What is the RMS of a sine wave?+
For a sine wave sin(t) with amplitude A: RMS = A/√2 ≈ 0.707A. The average absolute value is 2A/π ≈ 0.637A. Form factor = RMS/Average = π/(2√2) ≈ 1.1107. These are fundamental constants in AC analysis. For a 50Hz, 230V RMS mains supply, the peak amplitude is 230√2 ≈ 325V.
What is RMSE (Root Mean Square Error)?+
RMSE = √(Σ(predicted − actual)² / n). It measures prediction error in machine learning and statistics. RMSE penalizes large errors more than MAE (Mean Absolute Error) because errors are squared before averaging. RMSE has the same units as the target variable, making it more interpretable than Mean Squared Error (MSE).

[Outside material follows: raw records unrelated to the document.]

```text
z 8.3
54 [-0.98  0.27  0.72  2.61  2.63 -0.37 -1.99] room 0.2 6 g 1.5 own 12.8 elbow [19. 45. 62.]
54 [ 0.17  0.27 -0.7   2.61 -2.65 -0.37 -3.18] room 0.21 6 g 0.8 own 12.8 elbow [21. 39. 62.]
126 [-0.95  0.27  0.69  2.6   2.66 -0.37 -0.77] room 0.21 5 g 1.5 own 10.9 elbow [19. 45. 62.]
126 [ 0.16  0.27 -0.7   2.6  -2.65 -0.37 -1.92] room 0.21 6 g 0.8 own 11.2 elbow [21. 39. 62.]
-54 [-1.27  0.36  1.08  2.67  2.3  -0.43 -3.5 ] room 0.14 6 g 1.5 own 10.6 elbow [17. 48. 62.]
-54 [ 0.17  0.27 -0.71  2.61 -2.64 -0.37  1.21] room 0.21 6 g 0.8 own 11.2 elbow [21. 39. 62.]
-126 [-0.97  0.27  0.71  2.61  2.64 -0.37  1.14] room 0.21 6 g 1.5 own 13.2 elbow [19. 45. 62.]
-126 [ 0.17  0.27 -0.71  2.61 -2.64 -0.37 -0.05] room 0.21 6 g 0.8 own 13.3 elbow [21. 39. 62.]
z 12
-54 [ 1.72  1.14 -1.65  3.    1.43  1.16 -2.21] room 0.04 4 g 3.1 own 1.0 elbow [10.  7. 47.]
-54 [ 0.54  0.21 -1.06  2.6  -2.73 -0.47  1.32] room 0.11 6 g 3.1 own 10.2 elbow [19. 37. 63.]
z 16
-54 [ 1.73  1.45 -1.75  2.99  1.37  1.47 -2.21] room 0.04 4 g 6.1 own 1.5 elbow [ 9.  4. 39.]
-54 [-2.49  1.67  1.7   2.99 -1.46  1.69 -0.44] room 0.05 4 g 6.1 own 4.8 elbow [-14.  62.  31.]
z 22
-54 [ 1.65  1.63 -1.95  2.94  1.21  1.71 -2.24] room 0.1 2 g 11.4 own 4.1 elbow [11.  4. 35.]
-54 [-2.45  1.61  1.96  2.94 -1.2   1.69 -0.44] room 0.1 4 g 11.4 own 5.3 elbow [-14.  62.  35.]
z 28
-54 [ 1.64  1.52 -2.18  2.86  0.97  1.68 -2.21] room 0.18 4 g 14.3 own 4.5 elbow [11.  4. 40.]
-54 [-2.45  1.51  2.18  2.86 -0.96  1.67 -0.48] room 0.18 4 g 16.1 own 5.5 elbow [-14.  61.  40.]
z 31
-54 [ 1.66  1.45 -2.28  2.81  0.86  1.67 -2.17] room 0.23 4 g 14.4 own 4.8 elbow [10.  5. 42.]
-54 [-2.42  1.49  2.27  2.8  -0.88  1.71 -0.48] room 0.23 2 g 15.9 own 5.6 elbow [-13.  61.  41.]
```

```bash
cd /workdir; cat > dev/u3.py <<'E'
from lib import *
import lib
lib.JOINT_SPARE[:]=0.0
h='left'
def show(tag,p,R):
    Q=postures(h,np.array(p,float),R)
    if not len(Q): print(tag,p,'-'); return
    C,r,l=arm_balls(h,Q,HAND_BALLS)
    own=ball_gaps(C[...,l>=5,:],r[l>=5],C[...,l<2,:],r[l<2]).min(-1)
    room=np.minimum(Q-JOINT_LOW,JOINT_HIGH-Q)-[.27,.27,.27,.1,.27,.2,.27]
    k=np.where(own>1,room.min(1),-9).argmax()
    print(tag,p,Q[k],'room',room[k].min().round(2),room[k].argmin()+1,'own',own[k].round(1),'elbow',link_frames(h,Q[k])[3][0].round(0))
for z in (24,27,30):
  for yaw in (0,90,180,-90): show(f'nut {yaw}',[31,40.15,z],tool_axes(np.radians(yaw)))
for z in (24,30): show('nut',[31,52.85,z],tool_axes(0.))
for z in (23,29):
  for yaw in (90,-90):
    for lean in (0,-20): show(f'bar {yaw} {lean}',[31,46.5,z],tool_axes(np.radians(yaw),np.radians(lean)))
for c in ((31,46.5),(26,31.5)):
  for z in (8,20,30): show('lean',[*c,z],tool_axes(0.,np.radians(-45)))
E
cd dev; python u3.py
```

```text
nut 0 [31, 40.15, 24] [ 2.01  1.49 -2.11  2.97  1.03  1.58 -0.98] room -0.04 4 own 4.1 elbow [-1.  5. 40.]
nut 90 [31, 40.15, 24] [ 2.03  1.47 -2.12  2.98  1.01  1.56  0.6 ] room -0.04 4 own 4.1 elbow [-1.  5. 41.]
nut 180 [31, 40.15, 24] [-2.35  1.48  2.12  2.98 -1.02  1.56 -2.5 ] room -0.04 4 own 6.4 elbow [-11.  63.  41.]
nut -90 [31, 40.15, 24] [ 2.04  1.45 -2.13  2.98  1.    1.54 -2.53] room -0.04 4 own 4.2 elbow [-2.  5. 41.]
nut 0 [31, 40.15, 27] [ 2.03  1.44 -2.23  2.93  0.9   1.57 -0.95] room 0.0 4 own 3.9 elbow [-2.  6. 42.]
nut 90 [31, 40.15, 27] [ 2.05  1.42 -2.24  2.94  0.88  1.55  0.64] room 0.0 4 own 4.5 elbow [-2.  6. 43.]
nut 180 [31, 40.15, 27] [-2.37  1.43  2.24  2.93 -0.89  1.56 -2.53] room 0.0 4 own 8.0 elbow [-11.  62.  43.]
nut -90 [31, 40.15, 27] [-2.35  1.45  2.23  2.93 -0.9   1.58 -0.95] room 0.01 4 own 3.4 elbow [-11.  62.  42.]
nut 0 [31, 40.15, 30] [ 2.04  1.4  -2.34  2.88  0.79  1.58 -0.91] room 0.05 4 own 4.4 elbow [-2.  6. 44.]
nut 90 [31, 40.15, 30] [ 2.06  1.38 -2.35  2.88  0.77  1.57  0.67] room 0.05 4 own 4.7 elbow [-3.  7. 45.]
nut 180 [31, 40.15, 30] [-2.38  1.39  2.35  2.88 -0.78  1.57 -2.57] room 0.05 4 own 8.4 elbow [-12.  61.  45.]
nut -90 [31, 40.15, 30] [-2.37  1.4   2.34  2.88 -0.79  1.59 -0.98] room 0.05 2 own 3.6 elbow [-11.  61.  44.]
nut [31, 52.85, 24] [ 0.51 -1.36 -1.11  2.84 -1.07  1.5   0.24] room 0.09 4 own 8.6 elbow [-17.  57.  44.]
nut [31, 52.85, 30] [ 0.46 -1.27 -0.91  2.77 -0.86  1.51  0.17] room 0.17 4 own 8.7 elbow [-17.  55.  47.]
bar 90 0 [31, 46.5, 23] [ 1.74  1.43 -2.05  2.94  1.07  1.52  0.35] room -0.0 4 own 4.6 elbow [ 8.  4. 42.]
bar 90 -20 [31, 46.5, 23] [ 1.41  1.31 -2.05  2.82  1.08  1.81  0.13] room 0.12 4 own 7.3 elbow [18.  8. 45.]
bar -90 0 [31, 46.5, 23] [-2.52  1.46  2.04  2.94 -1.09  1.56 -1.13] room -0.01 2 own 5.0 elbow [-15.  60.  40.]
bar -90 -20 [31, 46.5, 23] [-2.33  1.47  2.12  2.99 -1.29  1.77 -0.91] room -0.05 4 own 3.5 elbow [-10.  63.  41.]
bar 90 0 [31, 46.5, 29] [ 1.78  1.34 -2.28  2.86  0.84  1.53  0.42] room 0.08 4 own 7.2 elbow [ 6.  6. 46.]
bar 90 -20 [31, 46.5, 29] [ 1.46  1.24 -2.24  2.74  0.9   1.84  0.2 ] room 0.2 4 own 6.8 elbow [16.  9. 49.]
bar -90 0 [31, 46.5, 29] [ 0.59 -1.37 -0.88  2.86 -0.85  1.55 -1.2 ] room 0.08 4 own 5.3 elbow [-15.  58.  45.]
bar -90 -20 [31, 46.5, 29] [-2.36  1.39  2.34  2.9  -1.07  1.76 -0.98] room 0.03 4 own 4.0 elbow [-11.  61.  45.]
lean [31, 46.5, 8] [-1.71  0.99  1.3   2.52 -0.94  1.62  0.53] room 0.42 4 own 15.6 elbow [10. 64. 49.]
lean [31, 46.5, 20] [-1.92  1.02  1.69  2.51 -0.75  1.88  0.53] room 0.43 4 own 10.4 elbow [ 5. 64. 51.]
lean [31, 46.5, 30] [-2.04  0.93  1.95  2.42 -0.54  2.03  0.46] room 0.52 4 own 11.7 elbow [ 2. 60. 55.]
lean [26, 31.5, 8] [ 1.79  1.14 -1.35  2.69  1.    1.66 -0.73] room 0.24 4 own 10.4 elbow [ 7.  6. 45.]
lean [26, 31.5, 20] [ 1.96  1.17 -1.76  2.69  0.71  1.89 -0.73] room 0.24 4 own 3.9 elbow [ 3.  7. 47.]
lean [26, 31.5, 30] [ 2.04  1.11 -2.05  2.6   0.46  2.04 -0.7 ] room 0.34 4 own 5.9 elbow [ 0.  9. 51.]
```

How do I calculate RMS in Excel?+
Use =SQRT(SUMSQ(A1:A10)/COUNT(A1:A10)). For AC voltage from peak: =A1/SQRT(2). For RMSE: =SQRT(SUMPRODUCT((actual-predicted)^2)/COUNT(actual)). There is no built-in GEOMEAN-like function for RMS, but SUMSQ combined with COUNT and SQRT handles any list cleanly.
Why is RMS called the quadratic mean?+
RMS is a special case of the power mean with exponent p=2 (squaring = quadratic). The power mean family: HM (p=−1) ≤ GM (p→0) ≤ AM (p=1) ≤ RMS (p=2). So RMS is always the largest common mean for positive values. The name 'quadratic mean' emphasizes the squaring step that distinguishes it from arithmetic mean.